|METU Credit (Theoretical-Laboratory hours/week):
|Language of Instruction:
|Level of Study:
||Assoc.Prof.Dr. AYŞEGÜL KİBAROĞLU
The course will address many dimensions of the transboundary water resources management and will analyse evolving water management paradigms. Moreover the introductory part will encompass the reasons for current scarcity of water in the world in general, and in the Middle East in particular. Facts and figures and their implications on the relations among the riparian states will be discussed. In this context, the terminology that will be extensively used during the lectures will also be presented e.g., upstream, riparian, transboundary, watershed, equitable, allocation.
Secondly, the course is designed to highlight why water plays such an important role in the international relations of the Middle East by looking into the past and potential inter-state disputes over water with specific references to the Nile, Jordan and Euphrates-Tigris river basins. The origins and the evolution of the water disputes in these regions, historical overview of water negotiation frameworks, and the initiatives for cooperation are discussed by and large. There are discussions on the merits of the principle of equitable utilization and the needs-based, the benefit-sharing approaches.
One of the most pressing issues of the new millenium will be the management of limited freshwater resources in the world as they are becoming more and more scare. Since an important number of these resources in the Middle East are transboundary rivers, the complexity of the problem increased as it became an issue at the international level. As a result, water has become a strategic asset since the early 1990s. Against this background, the course is considered in mainly four parts with a view to elaborate on the causes of conflict as well as on the prospects for cooperation over transboundary water resources in the Middle East, where special attention will be paid to the situation in the Euphrates-Tigris river basin.
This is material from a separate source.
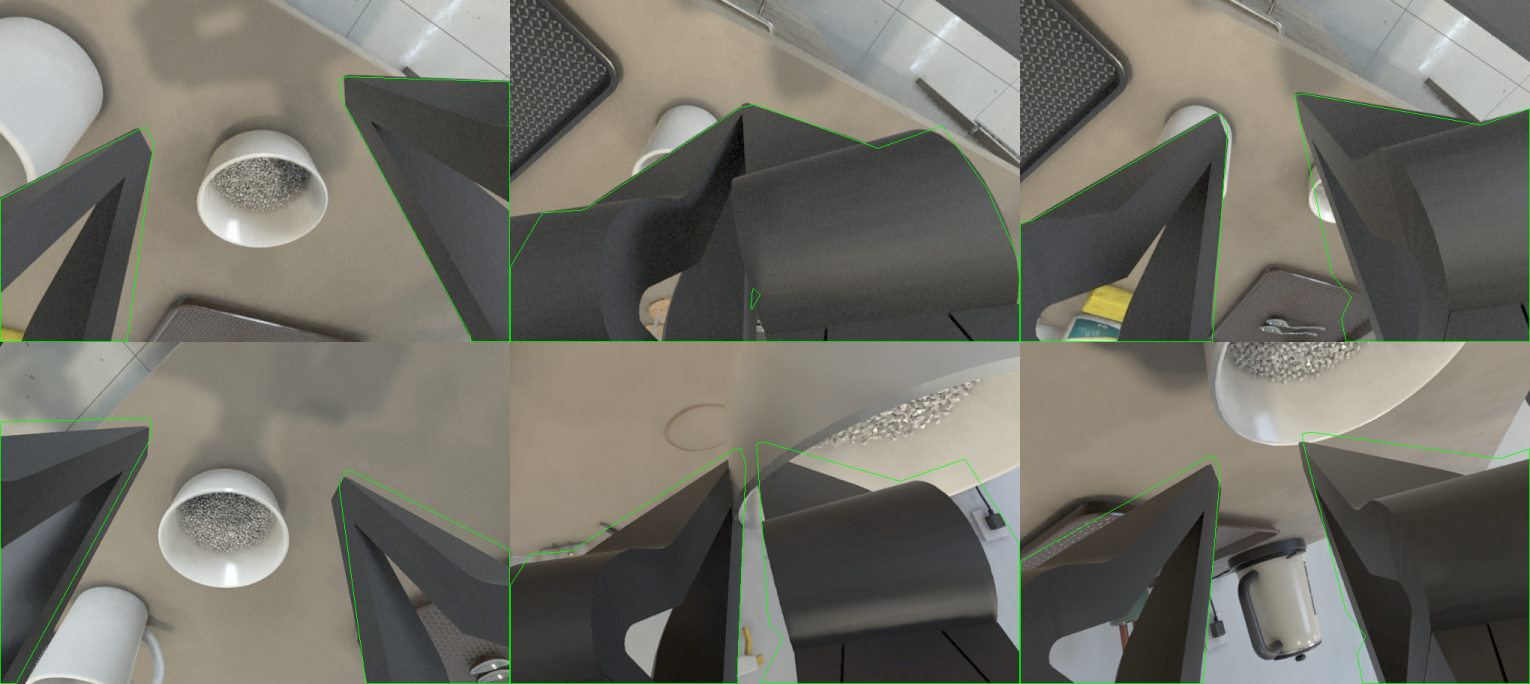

The course will progress with the analysis of the possible situations of conflict or cooperation over the use of limited water resources of the Middle East. The focus will be set on the ongoing debate among scholars from various fields of science on the issue of utilization of the disputed waters in the region, as well as the likelihood of a conflict that would be a result of the worsening situation of water supply demand balance. In the debate one can delineate basically three groups of scholars whose views can be associated with either of the three influential schools of thought in the International Relations theory such as realists, political economists, and neo-liberal institutionalists. Realist, for instance, assert that as water becomes more and more scarce, it will become a major source of a conflict that may escalate to armed struggle. With a view to elaborate on the most fashionable concepts of water wars the outstanding scholars of this school will be introduced. Notwithstanding the realists arguments, alternative and innovate approaches come from political economists as well as neo-liberal institutionalists. Both schools are, indeed, rich in ideas to find cooperative solutions to actual and potential water-led crisis. For example, political economists view water as a part of complex national and international political economies of the Middle East, and draw a rather optimistic picture by utilizing powerful economic models. On the other hand, institutionalists argue that water related disputes stem from inequitable and ineffective utilization of limited resources. Hence, they argue that solutions to the problem can be provided only through institution-building efforts by the concerned parties. In neo-liberal institutionalist contention, the works of international organizations e.g., the United Nations and its special agencies like the World Bank and FAO as well as the international law community can be highly instrumental in providing the necessary ground on which institutions can be built. Therefore, the course will also examine the legal framework essential to govern the usage of international water courses. Similarly, serious attempts by the international law community to arrive at a consensus over the factors that need to be taken into consideration when a conflict over allocation and sharing of waters takes place between states will also be discussed.